The day after my first sensual/sexual experience with a man, I felt numb, but also wrong in my body. I couldn't formulate an opinion about what had happened physically, but I felt horrible about everything else. His behavior, his words; so much apathy, so much disagreeableness, so much greed. I wanted to smash my head against a wall for having allowed this to happen.
I started googling things, as one does, and began worrying about the possibility that this interaction could very well result in a pregnancy. I felt stupid too. All this education, all the time I had waited, and there I was; having made the stupidest mistake of them all, in such a short time and in such a simple way. I started reading about women saying they would never sleep with a stranger, let alone without protection. It made me feel dirty, regretful, ashamed—you name it. I also thought, "Damn, I get to feel this post-no-nut shame following my very first experience." Shame can poke through amphetamines and antidepressants just to tell you: damn, what was wrong with you, seriously? Also, what did you expect?
I was talking to an American guy I had matched with during the same period I had matched with yesterday’s idiot. He wanted to meet in two days and was very excited. I said yes. It was a weird collision of feelings; I was walking in absolute novelty—the disgust, the anger, the shame still so fresh—and also feeling for the first time in all my interactions with men, resilient, for moving on right away to the next guy. "This is how you do it. Fuck him! He's probably busy being a loser right now, while I'm onto the next guy, who wants to meet at this fancy hotel he’s staying in."
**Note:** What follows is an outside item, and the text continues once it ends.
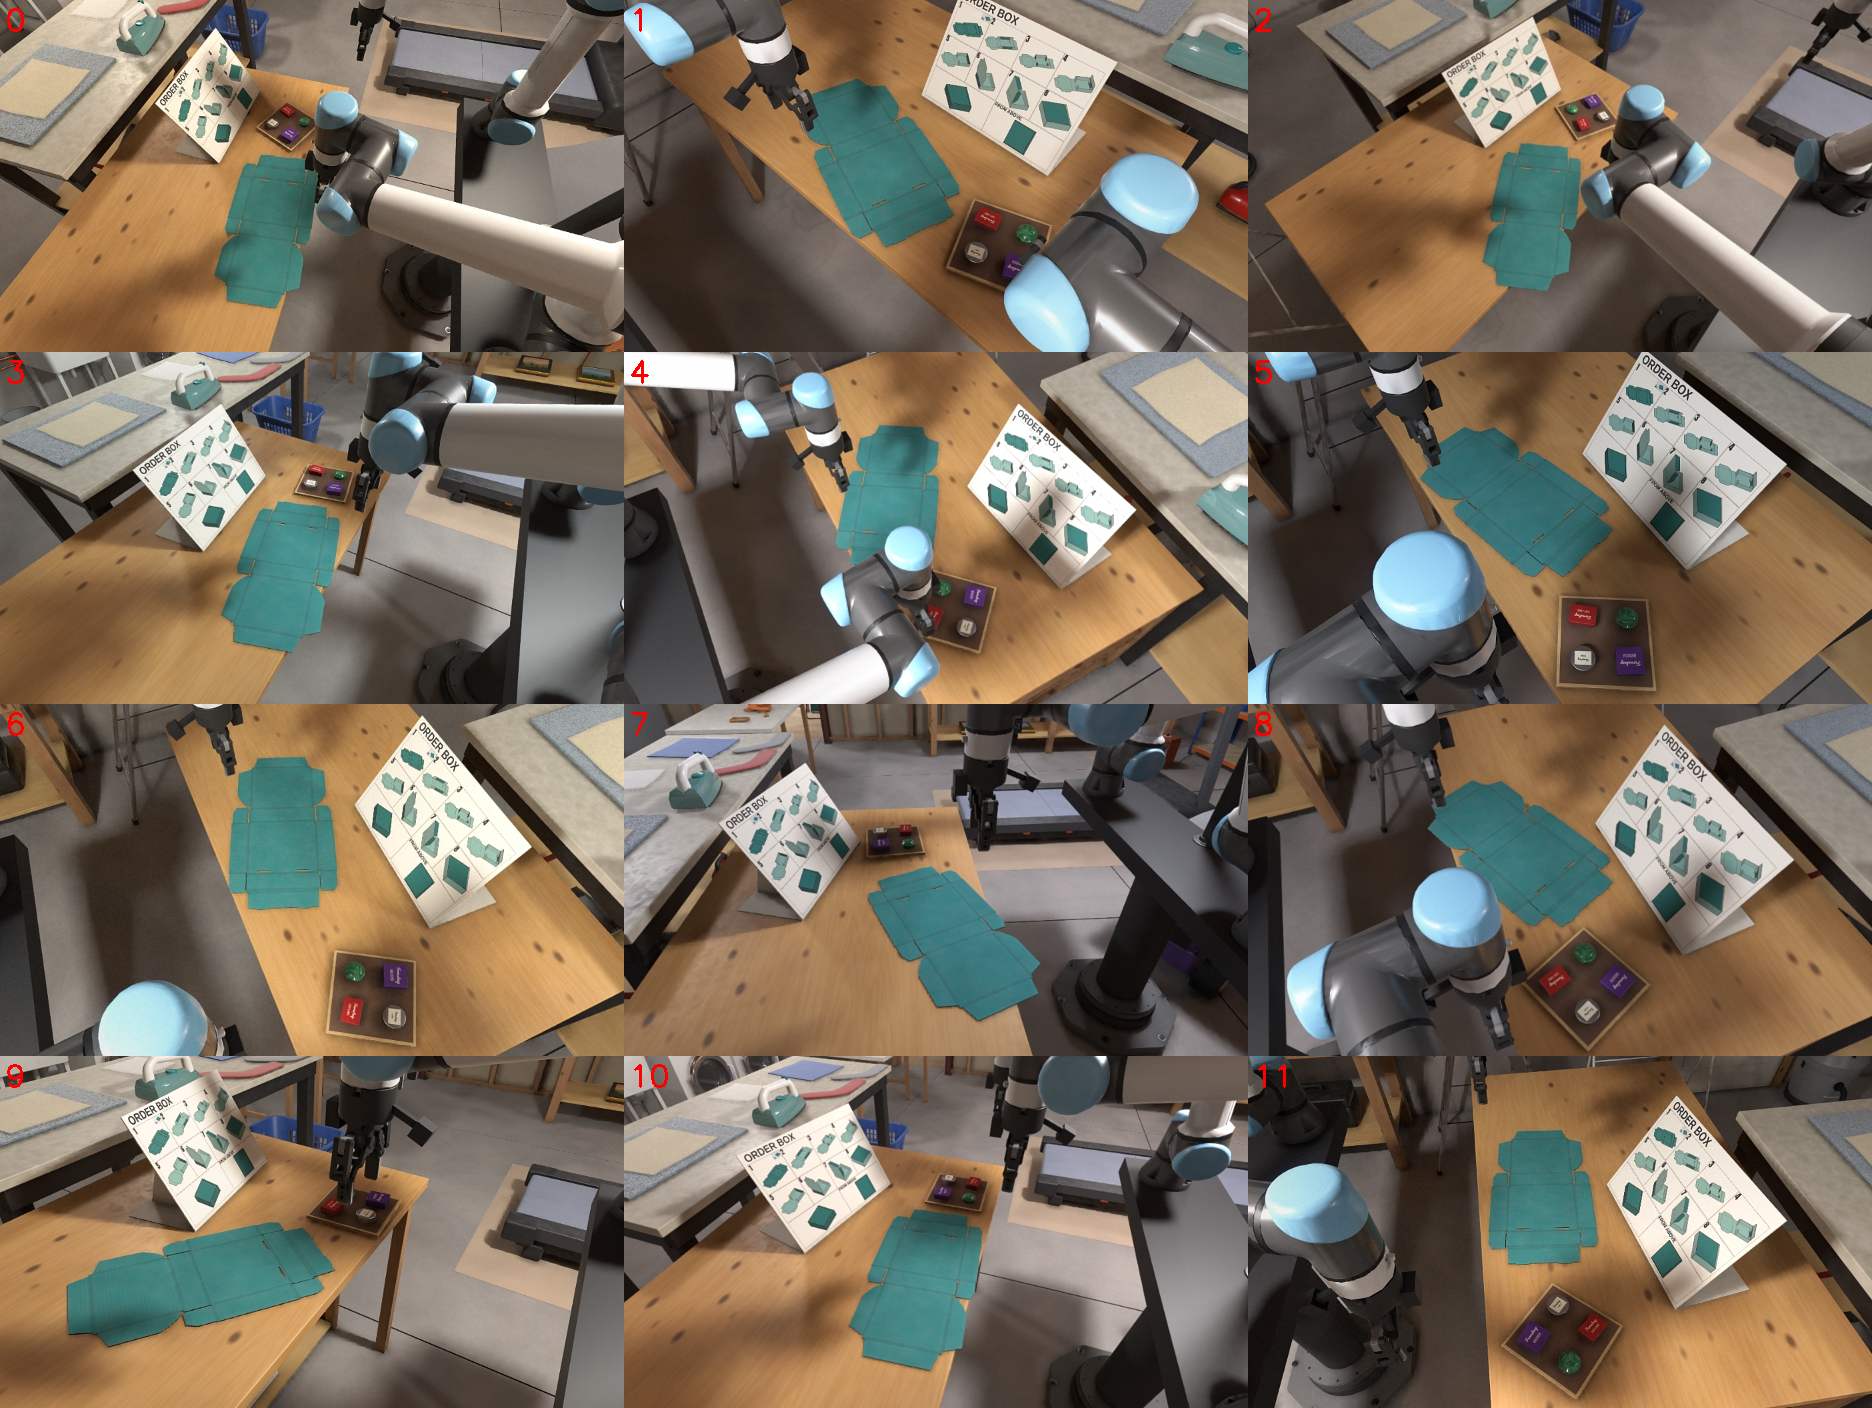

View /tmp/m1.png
The next day, I went out and bought a pregnancy test. Negative. I wanted to make sure. I started picturing the possibility of a fetus in my belly. His child. God no. God no. I went to the mirror and stared at my pussy, wondering if it had changed since last weekend. I googled some more and read about HPV, thinking about how he had run zero risks getting with me, while I took them all. I could get cancer one day because of yesterday's stupid encounter. I read about women on Reddit who had hysterectomies due to HPV infections. I cried. Finally, emotions.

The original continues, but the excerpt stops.